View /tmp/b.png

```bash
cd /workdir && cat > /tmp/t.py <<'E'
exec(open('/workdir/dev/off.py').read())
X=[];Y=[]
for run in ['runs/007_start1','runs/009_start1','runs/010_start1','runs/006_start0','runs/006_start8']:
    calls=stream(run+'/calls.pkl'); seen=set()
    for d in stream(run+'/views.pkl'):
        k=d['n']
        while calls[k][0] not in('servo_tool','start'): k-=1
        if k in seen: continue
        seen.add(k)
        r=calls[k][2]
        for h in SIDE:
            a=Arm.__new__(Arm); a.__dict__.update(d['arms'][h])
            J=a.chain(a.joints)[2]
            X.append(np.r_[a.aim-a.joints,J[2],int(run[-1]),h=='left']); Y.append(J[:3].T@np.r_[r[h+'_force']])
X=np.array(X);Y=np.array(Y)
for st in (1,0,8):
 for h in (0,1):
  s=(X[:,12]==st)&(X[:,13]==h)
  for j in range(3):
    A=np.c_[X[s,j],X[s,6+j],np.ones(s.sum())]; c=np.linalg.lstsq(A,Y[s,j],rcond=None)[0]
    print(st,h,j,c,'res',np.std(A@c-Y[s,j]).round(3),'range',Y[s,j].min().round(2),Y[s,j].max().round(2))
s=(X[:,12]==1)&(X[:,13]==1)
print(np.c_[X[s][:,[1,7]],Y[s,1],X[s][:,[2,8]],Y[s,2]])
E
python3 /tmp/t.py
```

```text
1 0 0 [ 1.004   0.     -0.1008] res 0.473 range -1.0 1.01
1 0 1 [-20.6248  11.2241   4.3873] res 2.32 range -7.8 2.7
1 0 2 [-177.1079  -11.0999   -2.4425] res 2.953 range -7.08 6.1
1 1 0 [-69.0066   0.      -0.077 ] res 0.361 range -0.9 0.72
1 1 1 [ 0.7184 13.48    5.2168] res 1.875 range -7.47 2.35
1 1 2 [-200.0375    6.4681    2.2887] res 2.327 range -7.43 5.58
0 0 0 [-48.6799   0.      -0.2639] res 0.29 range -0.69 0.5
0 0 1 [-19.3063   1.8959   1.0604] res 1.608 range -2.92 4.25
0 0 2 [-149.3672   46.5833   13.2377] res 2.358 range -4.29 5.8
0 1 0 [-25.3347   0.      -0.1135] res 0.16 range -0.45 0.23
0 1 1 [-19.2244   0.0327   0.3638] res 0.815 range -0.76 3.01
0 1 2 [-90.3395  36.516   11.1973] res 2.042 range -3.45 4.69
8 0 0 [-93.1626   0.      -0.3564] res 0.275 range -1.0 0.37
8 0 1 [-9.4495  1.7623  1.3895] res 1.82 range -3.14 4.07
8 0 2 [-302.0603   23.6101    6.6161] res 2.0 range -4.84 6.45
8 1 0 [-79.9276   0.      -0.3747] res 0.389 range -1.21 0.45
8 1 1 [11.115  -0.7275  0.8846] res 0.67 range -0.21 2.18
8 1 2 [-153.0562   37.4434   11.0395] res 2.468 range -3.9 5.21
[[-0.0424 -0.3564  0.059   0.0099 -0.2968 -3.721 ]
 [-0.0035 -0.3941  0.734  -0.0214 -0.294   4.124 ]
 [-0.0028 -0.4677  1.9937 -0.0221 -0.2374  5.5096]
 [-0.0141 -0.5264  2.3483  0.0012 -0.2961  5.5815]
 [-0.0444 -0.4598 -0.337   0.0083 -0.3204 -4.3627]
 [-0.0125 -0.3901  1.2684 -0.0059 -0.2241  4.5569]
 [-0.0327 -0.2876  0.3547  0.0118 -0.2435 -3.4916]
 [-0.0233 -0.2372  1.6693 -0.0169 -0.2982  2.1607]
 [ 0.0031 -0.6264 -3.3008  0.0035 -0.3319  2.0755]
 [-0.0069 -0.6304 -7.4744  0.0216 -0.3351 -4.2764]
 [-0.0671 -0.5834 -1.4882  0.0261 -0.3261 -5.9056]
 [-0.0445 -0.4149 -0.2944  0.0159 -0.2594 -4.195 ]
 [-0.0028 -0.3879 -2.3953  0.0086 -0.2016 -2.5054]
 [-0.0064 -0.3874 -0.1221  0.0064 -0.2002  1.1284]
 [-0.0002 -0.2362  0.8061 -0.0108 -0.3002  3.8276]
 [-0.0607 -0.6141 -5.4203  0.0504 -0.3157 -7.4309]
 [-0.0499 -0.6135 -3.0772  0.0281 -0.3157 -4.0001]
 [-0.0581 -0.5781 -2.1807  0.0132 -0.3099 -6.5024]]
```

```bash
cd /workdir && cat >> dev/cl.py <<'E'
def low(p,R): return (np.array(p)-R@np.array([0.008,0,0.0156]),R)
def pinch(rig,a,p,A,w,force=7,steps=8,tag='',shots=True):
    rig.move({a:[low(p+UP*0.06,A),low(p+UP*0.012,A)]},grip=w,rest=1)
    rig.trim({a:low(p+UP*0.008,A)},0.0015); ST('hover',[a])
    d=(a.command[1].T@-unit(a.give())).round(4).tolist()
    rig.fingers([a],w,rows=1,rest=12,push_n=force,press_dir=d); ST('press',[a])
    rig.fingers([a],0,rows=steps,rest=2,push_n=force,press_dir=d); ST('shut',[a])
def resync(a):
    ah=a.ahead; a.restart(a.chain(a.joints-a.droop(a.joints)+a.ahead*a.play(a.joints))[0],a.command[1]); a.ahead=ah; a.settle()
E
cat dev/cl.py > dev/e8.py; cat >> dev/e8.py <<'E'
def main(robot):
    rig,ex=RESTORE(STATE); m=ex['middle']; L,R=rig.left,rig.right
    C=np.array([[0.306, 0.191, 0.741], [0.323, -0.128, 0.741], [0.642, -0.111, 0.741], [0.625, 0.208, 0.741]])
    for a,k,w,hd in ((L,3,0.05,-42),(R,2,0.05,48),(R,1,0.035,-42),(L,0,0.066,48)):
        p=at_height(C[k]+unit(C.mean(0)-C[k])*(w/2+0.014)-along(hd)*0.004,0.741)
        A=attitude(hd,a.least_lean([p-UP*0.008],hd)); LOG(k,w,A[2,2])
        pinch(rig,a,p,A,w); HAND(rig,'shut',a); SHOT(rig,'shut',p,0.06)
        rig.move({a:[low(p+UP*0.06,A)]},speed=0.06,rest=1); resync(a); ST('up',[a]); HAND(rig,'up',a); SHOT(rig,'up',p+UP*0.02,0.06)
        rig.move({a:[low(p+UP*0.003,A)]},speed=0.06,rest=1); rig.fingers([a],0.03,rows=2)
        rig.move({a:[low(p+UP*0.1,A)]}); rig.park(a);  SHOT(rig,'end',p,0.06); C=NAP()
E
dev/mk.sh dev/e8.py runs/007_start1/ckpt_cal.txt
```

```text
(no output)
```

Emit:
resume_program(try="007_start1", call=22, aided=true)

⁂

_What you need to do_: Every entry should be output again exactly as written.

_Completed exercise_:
View /tmp/b.png

```bash
cd /workdir && cat > /tmp/t.py <<'E'
exec(open('/workdir/dev/off.py').read())
X=[];Y=[]
for run in ['runs/007_start1','runs/009_start1','runs/010_start1','runs/006_start0','runs/006_start8']:
    calls=stream(run+'/calls.pkl'); seen=set()
    for d in stream(run+'/views.pkl'):
        k=d['n']
        while calls[k][0] not in('servo_tool','start'): k-=1
        if k in seen: continue
        seen.add(k)
        r=calls[k][2]
        for h in SIDE:
            a=Arm.__new__(Arm); a.__dict__.update(d['arms'][h])
            J=a.chain(a.joints)[2]
            X.append(np.r_[a.aim-a.joints,J[2],int(run[-1]),h=='left']); Y.append(J[:3].T@np.r_[r[h+'_force']])
X=np.array(X);Y=np.array(Y)
for st in (1,0,8):
 for h in (0,1):
  s=(X[:,12]==st)&(X[:,13]==h)
  for j in range(3):
    A=np.c_[X[s,j],X[s,6+j],np.ones(s.sum())]; c=np.linalg.lstsq(A,Y[s,j],rcond=None)[0]
    print(st,h,j,c,'res',np.std(A@c-Y[s,j]).round(3),'range',Y[s,j].min().round(2),Y[s,j].max().round(2))
s=(X[:,12]==1)&(X[:,13]==1)
print(np.c_[X[s][:,[1,7]],Y[s,1],X[s][:,[2,8]],Y[s,2]])
E
python3 /tmp/t.py
```

```text
1 0 0 [ 1.004   0.     -0.1008] res 0.473 range -1.0 1.01
1 0 1 [-20.6248  11.2241   4.3873] res 2.32 range -7.8 2.7
1 0 2 [-177.1079  -11.0999   -2.4425] res 2.953 range -7.08 6.1
1 1 0 [-69.0066   0.      -0.077 ] res 0.361 range -0.9 0.72
1 1 1 [ 0.7184 13.48    5.2168] res 1.875 range -7.47 2.35
1 1 2 [-200.0375    6.4681    2.2887] res 2.327 range -7.43 5.58
0 0 0 [-48.6799   0.      -0.2639] res 0.29 range -0.69 0.5
0 0 1 [-19.3063   1.8959   1.0604] res 1.608 range -2.92 4.25
0 0 2 [-149.3672   46.5833   13.2377] res 2.358 range -4.29 5.8
0 1 0 [-25.3347   0.      -0.1135] res 0.16 range -0.45 0.23
0 1 1 [-19.2244   0.0327   0.3638] res 0.815 range -0.76 3.01
0 1 2 [-90.3395  36.516   11.1973] res 2.042 range -3.45 4.69
8 0 0 [-93.1626   0.      -0.3564] res 0.275 range -1.0 0.37
8 0 1 [-9.4495  1.7623  1.3895] res 1.82 range -3.14 4.07
8 0 2 [-302.0603   23.6101    6.6161] res 2.0 range -4.84 6.45
8 1 0 [-79.9276   0.      -0.3747] res 0.389 range -1.21 0.45
8 1 1 [11.115  -0.7275  0.8846] res 0.67 range -0.21 2.18
8 1 2 [-153.0562   37.4434   11.0395] res 2.468 range -3.9 5.21
[[-0.0424 -0.3564  0.059   0.0099 -0.2968 -3.721 ]
 [-0.0035 -0.3941  0.734  -0.0214 -0.294   4.124 ]
 [-0.0028 -0.4677  1.9937 -0.0221 -0.2374  5.5096]
 [-0.0141 -0.5264  2.3483  0.0012 -0.2961  5.5815]
 [-0.0444 -0.4598 -0.337   0.0083 -0.3204 -4.3627]
 [-0.0125 -0.3901  1.2684 -0.0059 -0.2241  4.5569]
 [-0.0327 -0.2876  0.3547  0.0118 -0.2435 -3.4916]
 [-0.0233 -0.2372  1.6693 -0.0169 -0.2982  2.1607]
 [ 0.0031 -0.6264 -3.3008  0.0035 -0.3319  2.0755]
 [-0.0069 -0.6304 -7.4744  0.0216 -0.3351 -4.2764]
 [-0.0671 -0.5834 -1.4882  0.0261 -0.3261 -5.9056]
 [-0.0445 -0.4149 -0.2944  0.0159 -0.2594 -4.195 ]
 [-0.0028 -0.3879 -2.3953  0.0086 -0.2016 -2.5054]
 [-0.0064 -0.3874 -0.1221  0.0064 -0.2002  1.1284]
 [-0.0002 -0.2362  0.8061 -0.0108 -0.3002  3.8276]
 [-0.0607 -0.6141 -5.4203  0.0504 -0.3157 -7.4309]
 [-0.0499 -0.6135 -3.0772  0.0281 -0.3157 -4.0001]
 [-0.0581 -0.5781 -2.1807  0.0132 -0.3099 -6.5024]]
```

```bash
cd /workdir && cat >> dev/cl.py <<'E'
def low(p,R): return (np.array(p)-R@np.array([0.008,0,0.0156]),R)
def pinch(rig,a,p,A,w,force=7,steps=8,tag='',shots=True):
    rig.move({a:[low(p+UP*0.06,A),low(p+UP*0.012,A)]},grip=w,rest=1)
    rig.trim({a:low(p+UP*0.008,A)},0.0015); ST('hover',[a])
    d=(a.command[1].T@-unit(a.give())).round(4).tolist()
    rig.fingers([a],w,rows=1,rest=12,push_n=force,press_dir=d); ST('press',[a])
    rig.fingers([a],0,rows=steps,rest=2,push_n=force,press_dir=d); ST('shut',[a])
def resync(a):
    ah=a.ahead; a.restart(a.chain(a.joints-a.droop(a.joints)+a.ahead*a.play(a.joints))[0],a.command[1]); a.ahead=ah; a.settle()
E
cat dev/cl.py > dev/e8.py; cat >> dev/e8.py <<'E'
def main(robot):
    rig,ex=RESTORE(STATE); m=ex['middle']; L,R=rig.left,rig.right
    C=np.array([[0.306, 0.191, 0.741], [0.323, -0.128, 0.741], [0.642, -0.111, 0.741], [0.625, 0.208, 0.741]])
    for a,k,w,hd in ((L,3,0.05,-42),(R,2,0.05,48),(R,1,0.035,-42),(L,0,0.066,48)):
        p=at_height(C[k]+unit(C.mean(0)-C[k])*(w/2+0.014)-along(hd)*0.004,0.741)
        A=attitude(hd,a.least_lean([p-UP*0.008],hd)); LOG(k,w,A[2,2])
        pinch(rig,a,p,A,w); HAND(rig,'shut',a); SHOT(rig,'shut',p,0.06)
        rig.move({a:[low(p+UP*0.06,A)]},speed=0.06,rest=1); resync(a); ST('up',[a]); HAND(rig,'up',a); SHOT(rig,'up',p+UP*0.02,0.06)
        rig.move({a:[low(p+UP*0.003,A)]},speed=0.06,rest=1); rig.fingers([a],0.03,rows=2)
        rig.move({a:[low(p+UP*0.1,A)]}); rig.park(a);  SHOT(rig,'end',p,0.06); C=NAP()
E
dev/mk.sh dev/e8.py runs/007_start1/ckpt_cal.txt
```

```text
(no output)
```

Emit:
resume_program(try="007_start1", call=22, aided=true)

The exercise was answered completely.